In the fall of 2014, nearly six million students were enrolled in an online course at degree-granting postsecondary institutions (U.S. Department of Education). A 2016 study showed 28% of higher education students—about one in four—were enrolled in at least one online course (EdTech, 2016). Paradoxically, the latter study also revealed faculty confidence in online courses had decreased, with only 29.1% of chief academic officers surveyed reporting their faculty accepting the “value and legitimacy of online education” (EdTech, 2016). On the other hand, sites like iMod EDUCATION claim “it is predicted” that by 2019 at least 50% of all classes will be delivered online (iMod Education, 2016). Granted, iMod Education has a vested interest in seeing the number of online classes increase, and the organization fails to cite a source for that statistic, but the same trend is echoed by a somewhat more neutral source, BestColleges.com. BestColleges.com (2017) reports online education seeing a steady increase in 2017, but cautions that as students are presented with more choices from more institutions, the competition for those students is also increasing. Furthermore, the BestColleges report corroborates the sense that faculty support for online delivery remains a challenge. Even among the ranks of faculty who are not enthusiastic about online education, few would argue online education is not here to stay. Therefore, it is pertinent to consider why so many faculty have reservations.

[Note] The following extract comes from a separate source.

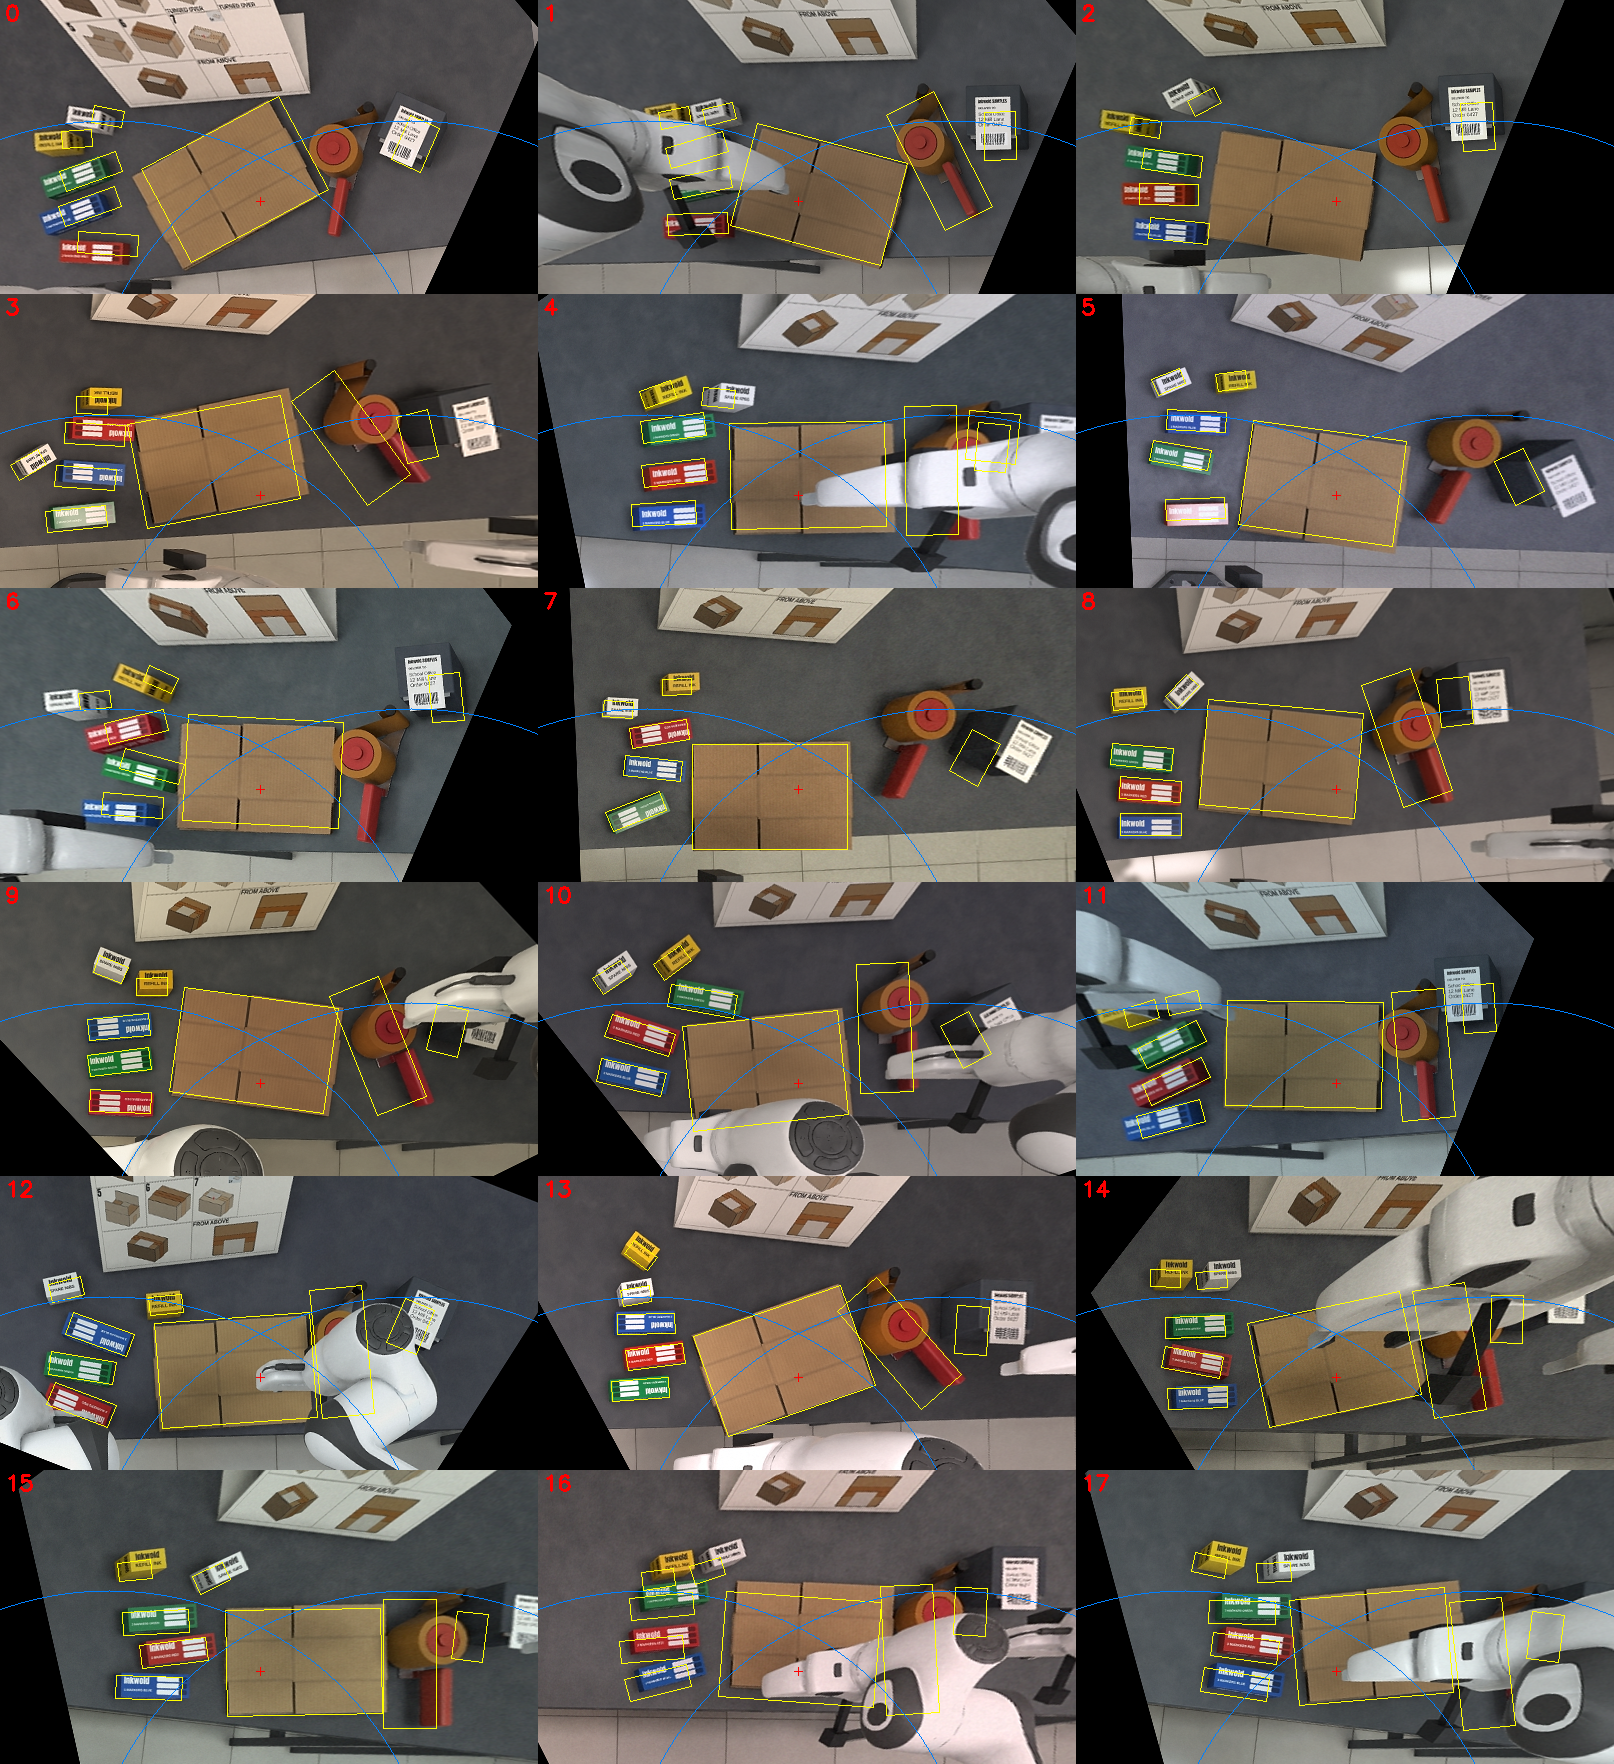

Some of those reservations may stem from the fact that many faculty have never been a student in an online course, nor have they received sufficient training in online techniques and methodologies (Palloff & Pratt, 2011). This may account for faculty dissatisfaction—it is difficult to get behind something one has never had the opportunity to truly use or understand. Many faculty may eschew unmet outcomes rather than any substantial debate. For example, much concern is levied regarding in-group homogeneity (Sunstein, 2001) and echo chambers (Edwards, 2015) resulting in the failure of students to work toward more informed positions or even a change of position through vigorous presentation of information supported with solid evidence. It is easy to blame the online platform rather than recognize that techniques used in face-to-face instruction may need to be adjusted to better suit the online environment.

At least anecdotally, the most substantial faculty frustration and dissatisfaction may be in the discussion forum. While the discussion forum has been a backbone of online courses, it is quite possibly one of the most poorly-used tools in online education. Not only do faculty see unmet learning outcomes with discussions, students also quickly grow bored with the standard “one post and two responses” format to which many course designers used as design defaults in early course iterations. However, more importantly, the “one post and two responses” structure is not actual discussion. Instead, students dutifully make their first post, and may even write deeply and thoughtfully in their two responses. But, after that point they have fulfilled the requirements and are “done” with the assignment—just as the “discussion” is taking shape and ideas are starting to circulate and move into the meta-cognitive learning stage as described in the early writings of Henri (see Havard, Du, & Olinzock, 2005, p. 1154).

Online education has been mainstream for long enough now that it is time to re-evaluate the discussion forum, specific to online music courses. As such, this chapter will highlight 21st century learning theories and best practices, and address the challenges and opportunities that have been revealed in the last decade or more of online learning. Application will focus on the discussion forum in so-called academic music, specifically music history. The chapter will conclude with a “toolbox” of discussion forum activity ideas.